Повсюду пахнет сжигаемым человеческим телом. Этот запах душит, одуряет, голова тяжелеет, наливается свинцом.
Мы сидим молча, обхватив голову, пытаемся собрать бессвязные, мрачные мысли.
— Закрой окно! — говорит наконец Неля. — Этот дым въедается в самую душу.
Шатаясь на одеревенелых ногах, я захлопываю окно.
Несколько минут мы снова сидим молча.
— Открой окно! — говорит Таня. — Этого нельзя вынести. Дым все равно проникает. Мы задохнемся.
Открываю окно. В эту минуту со стороны белого домика, раздирая небо и воздух, несется страшный стон, единый стон в тысячу человеческих голосов.

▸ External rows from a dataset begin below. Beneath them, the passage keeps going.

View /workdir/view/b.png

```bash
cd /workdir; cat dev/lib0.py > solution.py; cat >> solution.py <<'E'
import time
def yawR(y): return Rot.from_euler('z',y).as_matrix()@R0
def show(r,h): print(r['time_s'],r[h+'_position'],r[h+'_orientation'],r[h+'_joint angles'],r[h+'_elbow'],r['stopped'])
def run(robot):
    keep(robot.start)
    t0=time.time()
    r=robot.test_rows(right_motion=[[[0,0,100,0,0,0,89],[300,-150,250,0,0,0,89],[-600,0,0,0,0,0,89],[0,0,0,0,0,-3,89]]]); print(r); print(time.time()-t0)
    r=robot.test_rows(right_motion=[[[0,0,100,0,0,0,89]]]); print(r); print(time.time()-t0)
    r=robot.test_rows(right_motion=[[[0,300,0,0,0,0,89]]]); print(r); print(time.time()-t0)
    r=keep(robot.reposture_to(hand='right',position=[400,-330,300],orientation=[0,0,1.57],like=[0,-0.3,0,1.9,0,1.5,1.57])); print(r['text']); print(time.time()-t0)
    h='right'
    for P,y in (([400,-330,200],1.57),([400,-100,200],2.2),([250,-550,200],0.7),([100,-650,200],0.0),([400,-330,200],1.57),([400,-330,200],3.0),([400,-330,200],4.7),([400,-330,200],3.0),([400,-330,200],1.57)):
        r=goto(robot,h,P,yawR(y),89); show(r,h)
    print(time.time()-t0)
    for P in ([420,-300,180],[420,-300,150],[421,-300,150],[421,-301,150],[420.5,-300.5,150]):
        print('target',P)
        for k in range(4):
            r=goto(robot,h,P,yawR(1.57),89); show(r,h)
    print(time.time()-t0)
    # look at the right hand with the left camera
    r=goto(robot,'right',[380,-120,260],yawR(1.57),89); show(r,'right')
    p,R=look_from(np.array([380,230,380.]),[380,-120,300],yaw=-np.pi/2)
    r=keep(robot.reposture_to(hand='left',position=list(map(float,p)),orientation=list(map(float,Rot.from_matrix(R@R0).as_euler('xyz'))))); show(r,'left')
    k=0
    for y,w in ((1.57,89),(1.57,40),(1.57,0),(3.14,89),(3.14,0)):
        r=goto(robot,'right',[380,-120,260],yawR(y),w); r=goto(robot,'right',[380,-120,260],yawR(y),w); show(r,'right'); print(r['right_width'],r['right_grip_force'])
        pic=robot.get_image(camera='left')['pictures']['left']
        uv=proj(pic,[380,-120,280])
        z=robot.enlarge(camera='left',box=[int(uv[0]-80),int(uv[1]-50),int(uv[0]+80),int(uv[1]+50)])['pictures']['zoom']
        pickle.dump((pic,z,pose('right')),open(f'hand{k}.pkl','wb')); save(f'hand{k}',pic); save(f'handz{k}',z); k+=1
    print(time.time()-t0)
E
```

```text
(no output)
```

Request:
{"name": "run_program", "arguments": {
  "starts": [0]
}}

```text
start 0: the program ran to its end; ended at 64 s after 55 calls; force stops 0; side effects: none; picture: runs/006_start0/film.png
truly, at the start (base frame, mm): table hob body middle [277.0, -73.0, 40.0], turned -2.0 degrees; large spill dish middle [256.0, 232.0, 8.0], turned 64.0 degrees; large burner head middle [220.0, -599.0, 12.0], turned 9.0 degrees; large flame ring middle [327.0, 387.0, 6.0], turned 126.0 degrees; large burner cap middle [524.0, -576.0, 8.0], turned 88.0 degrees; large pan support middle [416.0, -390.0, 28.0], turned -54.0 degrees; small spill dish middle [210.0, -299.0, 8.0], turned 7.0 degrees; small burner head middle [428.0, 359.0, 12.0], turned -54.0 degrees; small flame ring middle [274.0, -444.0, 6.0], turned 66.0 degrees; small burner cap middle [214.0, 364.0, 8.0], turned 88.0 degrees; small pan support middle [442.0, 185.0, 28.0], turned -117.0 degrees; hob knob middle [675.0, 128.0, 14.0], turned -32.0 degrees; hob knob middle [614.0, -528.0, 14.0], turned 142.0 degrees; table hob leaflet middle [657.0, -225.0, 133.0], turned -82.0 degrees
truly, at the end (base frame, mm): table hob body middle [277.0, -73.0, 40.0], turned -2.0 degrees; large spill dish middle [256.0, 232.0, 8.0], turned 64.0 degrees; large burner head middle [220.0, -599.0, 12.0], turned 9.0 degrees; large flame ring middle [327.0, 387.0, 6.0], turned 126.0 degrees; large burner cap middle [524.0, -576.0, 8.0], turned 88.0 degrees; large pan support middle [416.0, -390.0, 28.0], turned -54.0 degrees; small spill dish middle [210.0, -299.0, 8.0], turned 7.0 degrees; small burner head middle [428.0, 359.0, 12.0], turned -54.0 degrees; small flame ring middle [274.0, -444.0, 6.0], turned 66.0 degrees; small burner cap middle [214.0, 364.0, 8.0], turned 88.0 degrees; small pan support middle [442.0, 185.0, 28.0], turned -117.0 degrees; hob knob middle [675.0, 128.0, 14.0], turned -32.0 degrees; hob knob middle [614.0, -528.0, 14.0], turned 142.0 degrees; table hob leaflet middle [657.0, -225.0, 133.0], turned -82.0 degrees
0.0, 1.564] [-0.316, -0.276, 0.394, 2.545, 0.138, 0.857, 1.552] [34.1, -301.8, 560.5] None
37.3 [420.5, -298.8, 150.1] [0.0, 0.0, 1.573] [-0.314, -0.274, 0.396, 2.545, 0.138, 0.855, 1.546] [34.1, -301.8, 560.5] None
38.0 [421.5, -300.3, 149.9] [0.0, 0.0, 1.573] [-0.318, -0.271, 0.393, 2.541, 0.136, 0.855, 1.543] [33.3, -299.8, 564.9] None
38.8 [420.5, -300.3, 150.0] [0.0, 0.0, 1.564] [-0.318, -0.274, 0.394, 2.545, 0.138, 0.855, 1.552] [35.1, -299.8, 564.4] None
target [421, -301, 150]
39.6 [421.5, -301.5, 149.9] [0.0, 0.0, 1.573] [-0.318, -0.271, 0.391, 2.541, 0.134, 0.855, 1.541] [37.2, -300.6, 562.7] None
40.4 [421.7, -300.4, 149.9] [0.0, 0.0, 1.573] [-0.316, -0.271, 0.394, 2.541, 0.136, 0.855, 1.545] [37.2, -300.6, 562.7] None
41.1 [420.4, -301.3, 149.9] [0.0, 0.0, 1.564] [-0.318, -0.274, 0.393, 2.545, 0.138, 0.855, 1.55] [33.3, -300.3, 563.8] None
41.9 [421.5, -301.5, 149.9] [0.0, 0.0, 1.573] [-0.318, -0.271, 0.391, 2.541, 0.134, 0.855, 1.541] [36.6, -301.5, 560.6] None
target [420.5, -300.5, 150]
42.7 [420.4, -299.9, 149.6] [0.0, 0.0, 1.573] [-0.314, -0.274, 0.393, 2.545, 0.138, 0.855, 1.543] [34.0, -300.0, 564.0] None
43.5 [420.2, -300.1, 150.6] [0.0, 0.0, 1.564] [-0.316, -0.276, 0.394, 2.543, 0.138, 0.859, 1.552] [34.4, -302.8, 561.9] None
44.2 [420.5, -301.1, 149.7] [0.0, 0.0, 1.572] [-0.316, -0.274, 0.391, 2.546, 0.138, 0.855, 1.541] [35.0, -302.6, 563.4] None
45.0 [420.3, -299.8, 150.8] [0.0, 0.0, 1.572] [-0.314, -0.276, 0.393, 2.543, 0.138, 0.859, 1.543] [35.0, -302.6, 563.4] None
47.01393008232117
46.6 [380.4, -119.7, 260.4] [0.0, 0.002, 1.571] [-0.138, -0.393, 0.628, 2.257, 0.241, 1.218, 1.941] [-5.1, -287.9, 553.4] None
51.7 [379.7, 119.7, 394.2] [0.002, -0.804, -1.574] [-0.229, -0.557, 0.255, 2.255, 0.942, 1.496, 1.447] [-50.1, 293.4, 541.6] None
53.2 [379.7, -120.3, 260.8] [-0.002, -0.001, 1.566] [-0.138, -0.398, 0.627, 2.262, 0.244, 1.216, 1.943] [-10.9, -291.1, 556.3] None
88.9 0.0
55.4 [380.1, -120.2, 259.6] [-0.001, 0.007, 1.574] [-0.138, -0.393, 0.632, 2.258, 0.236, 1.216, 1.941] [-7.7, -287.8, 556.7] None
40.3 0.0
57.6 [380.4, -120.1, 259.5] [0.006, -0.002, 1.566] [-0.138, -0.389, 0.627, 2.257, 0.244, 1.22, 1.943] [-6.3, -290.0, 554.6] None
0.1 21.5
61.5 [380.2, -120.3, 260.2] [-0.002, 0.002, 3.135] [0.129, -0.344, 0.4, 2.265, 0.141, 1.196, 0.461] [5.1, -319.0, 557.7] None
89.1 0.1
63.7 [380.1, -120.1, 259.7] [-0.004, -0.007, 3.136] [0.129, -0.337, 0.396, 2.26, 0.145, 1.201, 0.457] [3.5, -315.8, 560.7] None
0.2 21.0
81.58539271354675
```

Он длится минуту… две… три… Мы слушаем его, полуобезумевшие.
— Конец света, — шепчет Зюта и начинает молиться.
— Это кричат из рвов, — силится объяснить Ирена. — Их сжигают живьем, потому они так ужасно кричат.
Наконец все умолкает. Распахивается дверь из «служебной комнаты». Безумным взглядом мы смотрим в ту сторону. Мы не можем изменить выражение лица. Янда окидывает каждую серьезным, глубоким взглядом, который говорит: «Я знаю, что вы чувствуете, но таков приказ, и вы должны молчать».
Дни и месяцы не прекращается этот ужас. В течение нескольких недель венгерские транспорты без селекции идут «в печь».
Позднее стали производить селекцию сразу на платформе. Молодых после бритья и санобработки гнали в освобожденный цыганский лагерь, где их запихивали по 500 человек в один барак. Днем и ночью не прекращалось шествие стариков и детей в крематории. За сутки прибывало по 12–13 длинных товарных составов с людьми. Во время производившейся на платформе селекции отбирали все пакеты и чемоданы тут же у вагонов. Огромные грузовики свозили в «Канаду» из всех крематориев одежду удушенных газом. В «Канаде» работали без передышки тысячи девушек.
Вдоль дороги из Бжезинок до женского лагеря бесконечными штабелями лежали дрова. Похоже на то, что готовятся сжечь всю Европу!
Беспрерывно, то к одному, то к другому бараку подъезжал нагруженный доверху грузовик, его торопливо разгружали, и он тут же возвращался за новым грузом.
В «Канаде» ни днем ни ночью не прекращалось лихорадочное движение. Там в бешеном темпе разбирали одежду, еще сохранившую тепло человеческого тела, сортировали, завязывали в мешки под аккомпанемент указаний озабоченных распорядителей и свистков капо, которая сновала между девушками и била их.
Рассортированные вещи отвозились в предназначенные для хранения бараки.
Ночью при свете прожекторов, в багровых отблесках пламени, вырывающегося из печей, в клубах дыма, среди грохота прибывающих машин, криков шоферов и рабочих носились в безумном возбуждении девушки из «Канады». Время от времени, чтобы придать себе храбрости, стреляли вверх наблюдающие за погрузкой эсэсовцы.